Tuesday, July 23rd 2019, 5:00 pm - Sometimes it's the heat, sometimes it's the humidity, and sometimes, it's the sweaty crops.
Oppressive humidity is a summertime feature for many parts of Canada but, in some parts of the country, moisture in the atmosphere gets a hefty boost from a source you might not expect.
Humans aren't the only ones who sweat when it gets too hot for us. Plants, too, cool themselves by shedding water during extreme heat via a process called evapotranspiration, where water is discharged through tiny pores in their leaves. That water then evaporates, sucking energy (in the form of heat) from the surrounding leaf as it changes from liquid to vapour.
And that vapour goes right into the local atmosphere, bumping up dewpoints by as much as 2 degrees Celsius.

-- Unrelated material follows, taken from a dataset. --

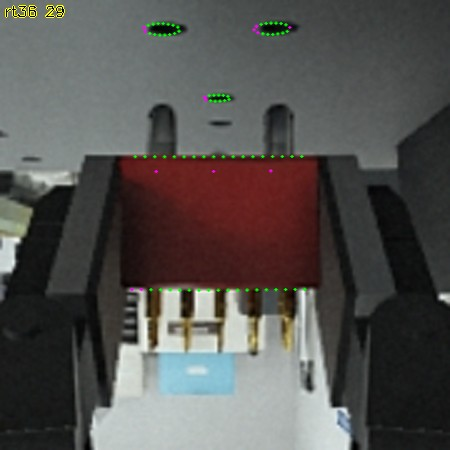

While all vegetation adds to water vapour to some degree, corn is a particularly good at 'sweating', making for some very sticky July days across parts of the U.S. Midwest -- home to more than 90 million acres (more than 36 million hectares) of cornfields.
Image courtesy USDA.
So-called "corn sweat" gets a lot of attention there since the corn crop tends to peak along with summer's hottest temperatures, compounding the misery. It's not just the cornfields that feel the heat, either. This added humidity travels along with the weather systems across the region and influences the development of storms, so cities feel the impact, too.
While the majority of cornfields in Canada are further east, crops across the Prairies have a similar effect.
Image courtesy Agriculture and Agri-Food Canada.
Pacific moisture is behind a lot of the increased humidity across the Prairies right now, but the dewpoint map (below) shows the pockets of enhanced moisture that coincide with burgeoning wheat and canola crops.
Fortunately for those who are wilting in these soupy conditions, stronger west winds moving in for the latter half of the week will help to clear some of this added humidity.